Morgantown should expand its boundaries to bring political representation to the tens of thousands of people who live in urban pockets in the county (technically) and who currently go unrepresented by the city that they realistically live within. The vast bulk of the businesses in the county along the city’s crazy borders would not be here otherwise, would not exist without the city, and yet they do not pay B&O tax like the city businesses that support the city all the while. The result is unfair and a gutting of the local economy which would boom with the stimulus of a city budget that is double, triple, or quadruple its current size. A great economic stimulus would result if the city boundaries were properly fleshed out and newly enabled city initiatives were undertaken. The recently implemented city worker user fee could then be cut or reduced or redirected to, say, parks and rec which would also improve the economy, along with quality of life.

The current County Commissioners and other holdbacks too often appear willing only to point to the airport/business park and riverfront development as the main new efforts of economic stimulus to be pushed in the area. This amounts to basically a con job, a great little con, one that couples with their blaming of WVU and the state for assorted problems. This is often done to divert from their own County negligence. The City Council has done this too. These are negligent and derelict positions compared to pursuing the great public benefits of annexation, which the County Commission is de facto blocking and which the City Council has not remotely led on. Airport business park and riverfront efforts are important, as are equity from WVU and the state, but compared to city and regional benefits from serious annexation…benefits including boosted revenue, jobs, economy, quality of life (zoning, representation, parks, services, utilities, infrastructure, etc)…those 4 diversionary issues are mere tiddlywinks, a pittance. Serious border expansion approximating Morgantown’s Conceptual Urban Growth Boundary, at least, is the minimum that responsible City and County leadership should call for and act toward. Further great initiative is readily at hand.

It is long since time for the conversation to grow up among the elected leaders. Otherwise, the County Commission and the City Council will continue to pose as begging wards of mighty WVU and the state. The City Council is moving forward. The County Commissioners will need to join City Councilors in leading on annexation – or be swept out. Patriotism may be the last refuge of the landlords, but after that last refuge, as we’ve seen with the recent City Council election, the landlord mindset figureheads are simply removed from office, when positions that are vacuous, damaging, or otherwise unpopular are revealed for what they are.
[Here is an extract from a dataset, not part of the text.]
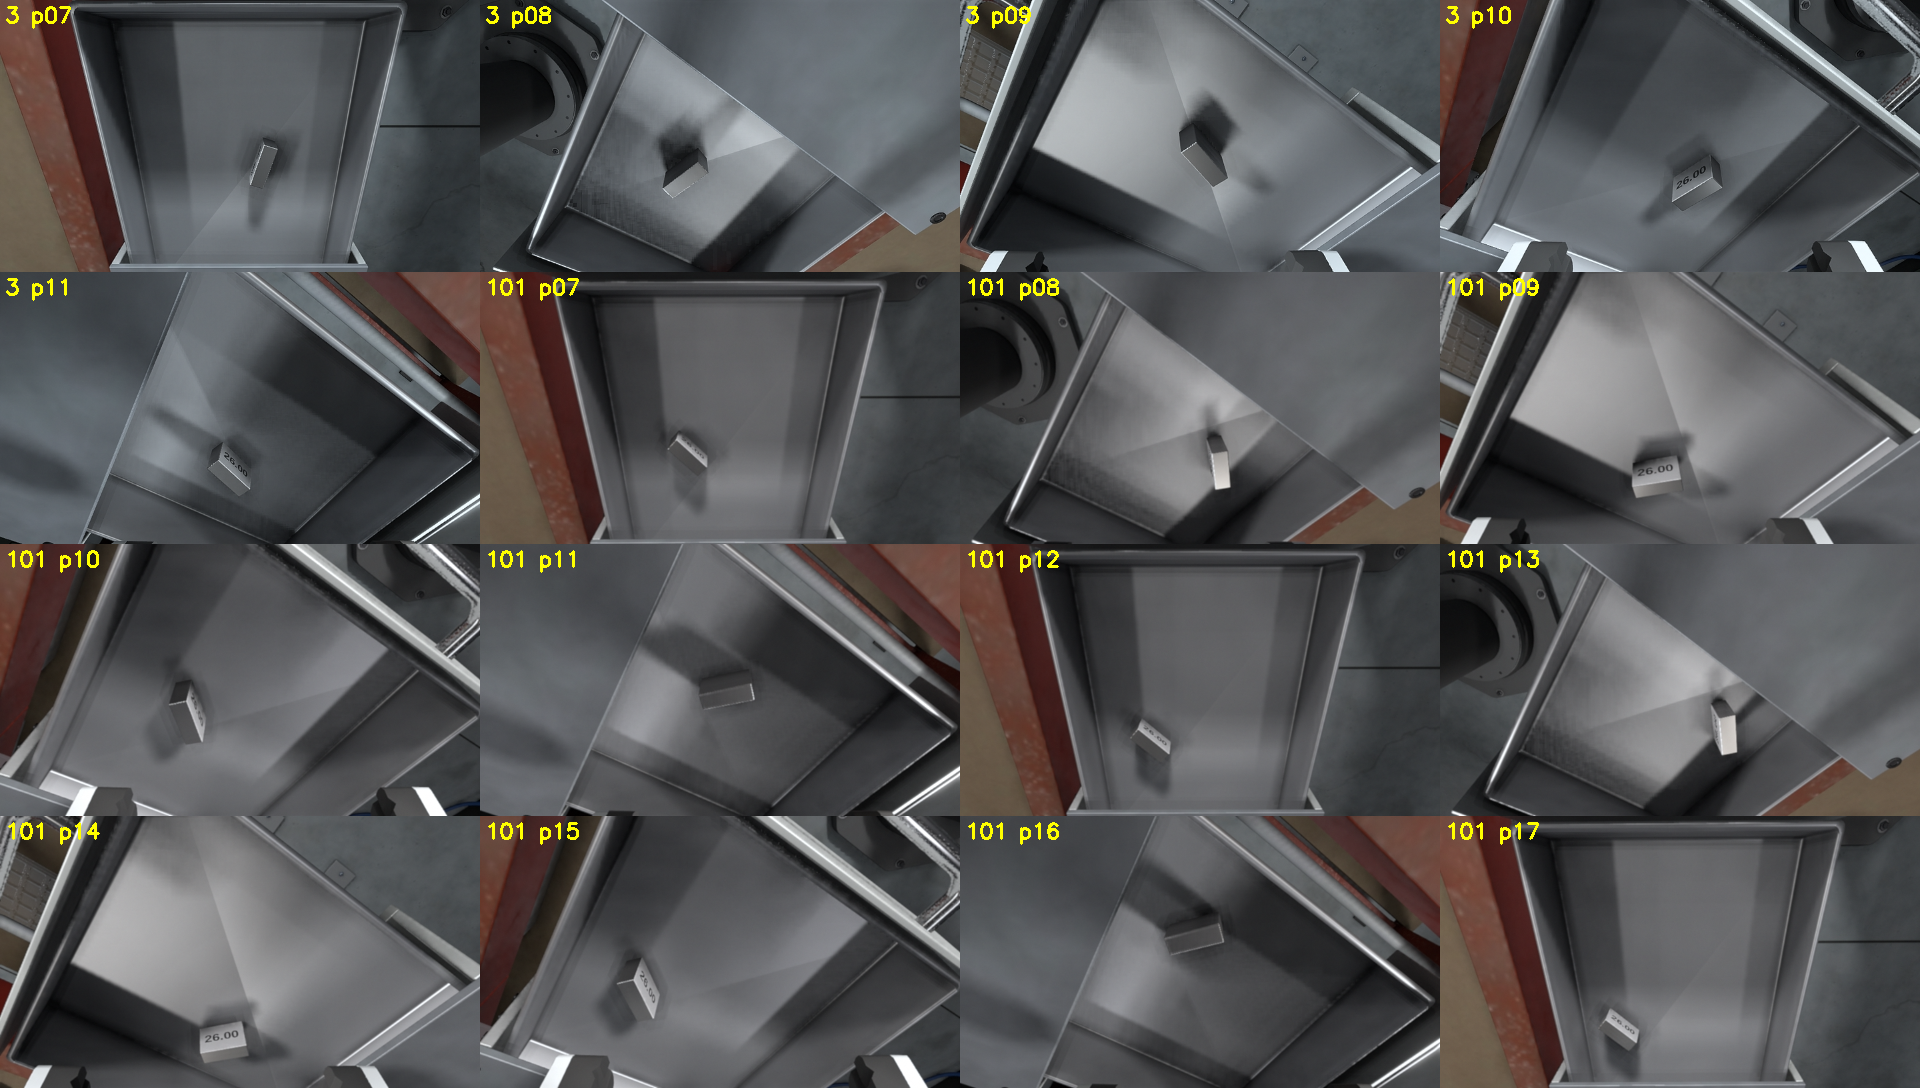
Political power consists of opinions and ideas, also money. The money hasn’t gotten out from under the boots of the landlords much, but a lot of opinions and ideas have, and thus so has the power at the city level at least. We’ll see about the county level next. And the state, and beyond.

Is it asking too much of the local leaders of the city of Morgantown and in the county of Monongalia to try to catch up to the leaders of Westover, Charles Town, and Jefferson County? Far from it. A corner has been turned. The voters now seem intent on making certain that local officials get up to speed, just as the recent impressive election results have shown.